Monday, November 16, 2009
Submissions for This Week's Meeting (11.19.2009)
In other news--I know, news!--this meeting will be the last OFFICIAL Riot Ink meeting of the semester. Next Thursday, as you all probably know, is Thanksgiving, and the Thursday after is during the last week of school--which sadly, is when our room reservation expires. However, I invite everyone to join me and other fellow writers at Drungos (it is a bar/lounge place near Vulcan Video and Toy Joy off Guadalupe) on the Tuesday before Thanksgiving (11.24). I will also have unofficial meetings during December for whoever is able, which will be fun writing days at all of your favorite Austin coffee shops--like Quack's and Flightpath and not Epoch and JP Java and maybe Spiderhouse! We can talk about it more at the meeting.
I need to talk to the people who will be here next semester so I can get the group re-registered and we can still use fancy UT rooms. If all goes according to plan, next semester should be the same, if not eerily similar to this semester. And I will probably advertise the group more.

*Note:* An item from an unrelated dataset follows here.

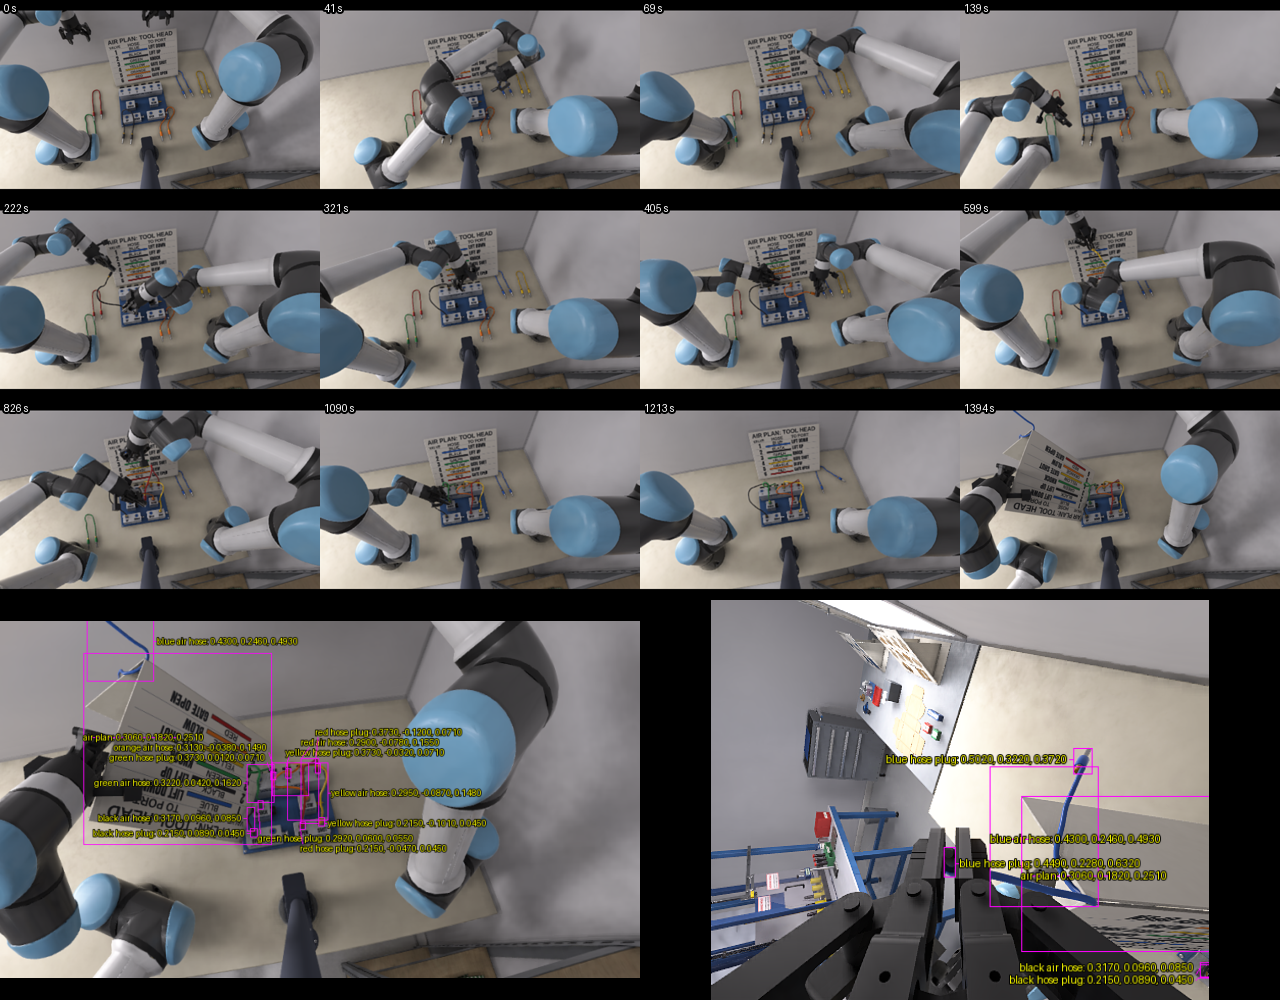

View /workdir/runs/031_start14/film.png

And last but not muthafucking least: I know many moons ago I mentioned that Riot Ink releases little chapbooks that showcase work from the writers. The chapbooks are pretty awesome, consisting of finely crafted white cardstock, colored paper, ink, and neat icons. I can bring in a couple for people to see so you get an idea. After going through a rolling roster of different writers for the first month and finally settling into a consistent group of people, I think a chapbook would be cool to release. I know most everyone has submitted something--and all of the submissions are great for a book. I will talk about this in more detail at the meeting as well.
Anyway, I just want everyone to know that it has been a great run. I know the news that this week is the last meeting is kind of abrupt, but if keep in touch during December and it won't have to be! Anways, you all have been mega-awesome.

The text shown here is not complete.